Set Free didn’t just use his powerful contacts to get spins for his client. Instead, Millyz put the real work in, going on a nationwide shock and awe tour that included airtime with some of the most respected DJs in the country, including Funkmaster Flex, Statik Selektah, and Cosmic Kev of Power 99 in Philly. Between the power of his freestyles and resulting internet and YouTube views, Millyz set forth toward the acclaim which once seemed so elusive.
“The more I show people what I really do, the more the world will understand what I have to bring to the game,” Millyz says. “I love being able to do both. I love being a versatile artist. It confuses people, but I feel like people want the whole package.”
Rising to the top
To quote the artist, the debut single from the new Millyz project, SPED: The Sequel, is a peek into that package. The story behind “Lessons,” which has made its way onto playlists organically after a groundswell of support from the internet, is a lesson in and of itself about being in the right place at the right time.
“This girl that was going to be in the video had did a Snap[chat] of her listening to it,” Millyz says. “She put that online, and that shit boomed right there. Then we started playing it for people before it came out. Dave East, Jadakiss, Cousin Stizz, and we got videos of them and it hit. People knew my whole first eight bars before it was even out. It’s been moving ever since.”
Soon after, fans everywhere were posting clips of themselves reciting the track. That projectile motion, coupled with his continuing commitment to lyrics, also led to his recent collabo with Jadakiss. More than just another album guest, Jada has also been mentoring Millyz, and coaching him to build his following on skill instead of connections and cosigns.
Which puts Millyz at a crossroads, in which he must navigate the depths of hardcore ’90s favorites like Jada and the Lox as well as the fast lane alongside trap rappers with their emotional rawness. With the rocky road that he has traveled in the rear view, Millyz approaches such adventures like it’s all part of the plan.
“I got fans that look at ‘Lessons’ and be like, ‘Damn, you can really rap,’” Millyz says. “Rap is the NBA. See how the NBA switched? You gotta be 6’8”, know how to have an Iverson crossover now, and shoot the three. That’s what I’m doing. I’m really rapping at a high level, and I’m really making dope trap music at a high level.”

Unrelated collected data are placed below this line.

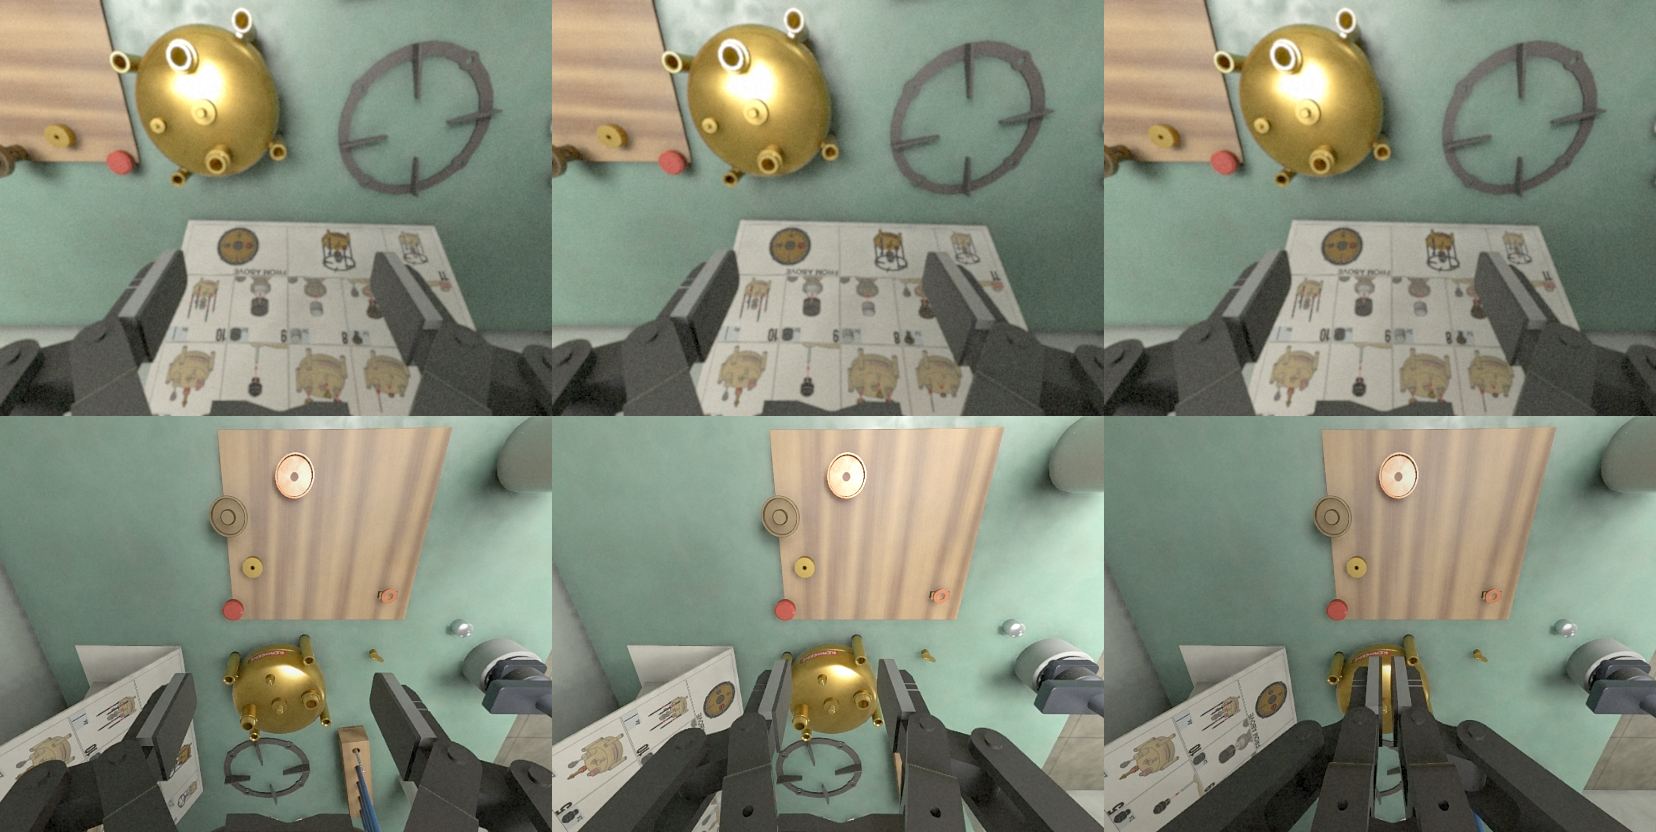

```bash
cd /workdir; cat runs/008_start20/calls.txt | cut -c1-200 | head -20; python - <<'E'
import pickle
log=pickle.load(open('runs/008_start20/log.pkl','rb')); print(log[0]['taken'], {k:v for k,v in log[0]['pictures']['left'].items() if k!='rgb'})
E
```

He continues: “I thought my life was over. You are in this type of school. You are in this type of environment. Look at all these kids. We’re going to be failures. So I started the alternative route, selling drugs and doing crime. I knew I wasn’t going to college.
“Most people start to navigate their life after college or high school. I knew from 11 it was over. I’m not dumb, though. That’s why I want to go back and tell those kids, ‘You can really be something, bro.’ Cuz I’ve surpassed everyone that was in my public school as far as my quality of life.”